Fictions

« Grands carnivores », le verbe de Bertrand Belin met le pouvoir dans la gueule du lion

« Grands carnivores », le verbe de Bertrand Belin met le pouvoir dans la gueule du lion

23 février 2019 | PAR Amelie Blaustein Niddam

L’auteur de Requins et Littoral, mais aussi (surtout ?) chanteur et compositeur (Persona,Cap Waller. Hypernuit,..) livre toujours chez P.O.L un roman à l’image de sa musique : ni vrai début, ni réelle fin. Un temps suspendu dans un monde vide de noms qui nous ressemble terriblement.

Tout comme dans Littoral, Grands Carnivores est une satire politique dont ici, les acteurs sont ultra reconnaissables. Sans jamais les personnifier autrement que par leurs attributs sociaux (« Le récemment promu », « le frère du récemment promu », « le valet de cage »...), Belin permet de coller à l’actualité. « Chacun voit ravivée en lui une terreur endormie, fossile, sans objet, qui était là au profond de sa peau, et qui affleure désormais comme les hauts-fonds noirs et déchiquetés d’un détroit » ». Gilets Jaunes aux accents de haine envers les juifs, les migrants, les femmes ou les homosexuels,  gouvernement en décalage dans ses réactions… Il est facile ici de se projeter, comme individu se sentant menacé dans le moment présent.

Mais ici, dans cette fiction, pourquoi et de quoi le peuple a-t-il peur ?  Dans une  ville divisée en deux, avec en guise de faubourg une cité que l’auteur nomme très justement « Le labyrinthe »,  ils ont peur des grands carnivores, c’est-à-dire des lions et des tigres qui se sont échappés de leur cage (pourquoi et comment ?).  A chacun sa peur. Lui qui risque de perdre sa place, elle sa vie.  La langue est sans âge, Belin y mixe des vieux termes d’argots (« cassé la binette »)  et des  descriptions à la Balzac « Un chapeau trop petit ainsi qu’un trop grand monocle lui donne l’air niais ». Cela ajoute au tohu-bohu qui semble être le seul point fixe de nos sociétés contemporaine depuis la Révolution.

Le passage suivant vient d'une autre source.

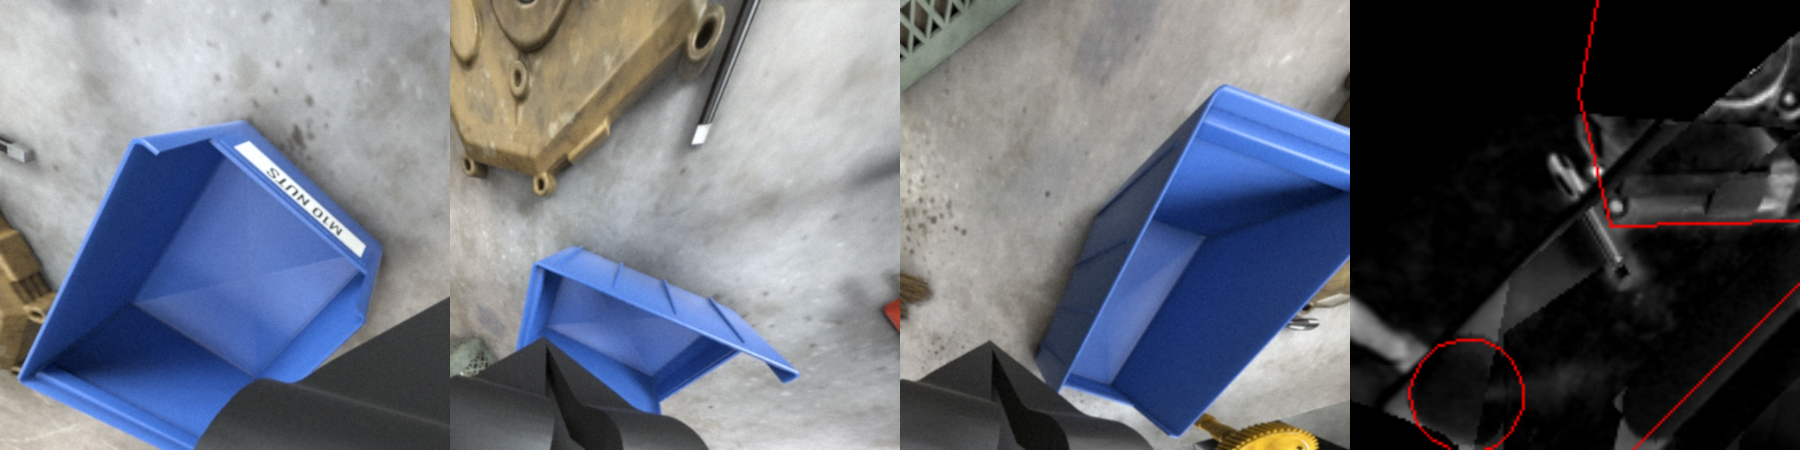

Nous errons avec lui dans cette ville qui semble être française, dans une époque qui mélange la triste période actuelle et le pic de la Révolution industrielle. Au cœur de ce flou très bien maîtrisé, il y a ce grand combat qui vient rassembler tout le monde : la chasse aux fauves. Cette quête met de côté toutes les autres luttes, comme un couvercle de cocotte minute qui a déjà mille fois explosé. 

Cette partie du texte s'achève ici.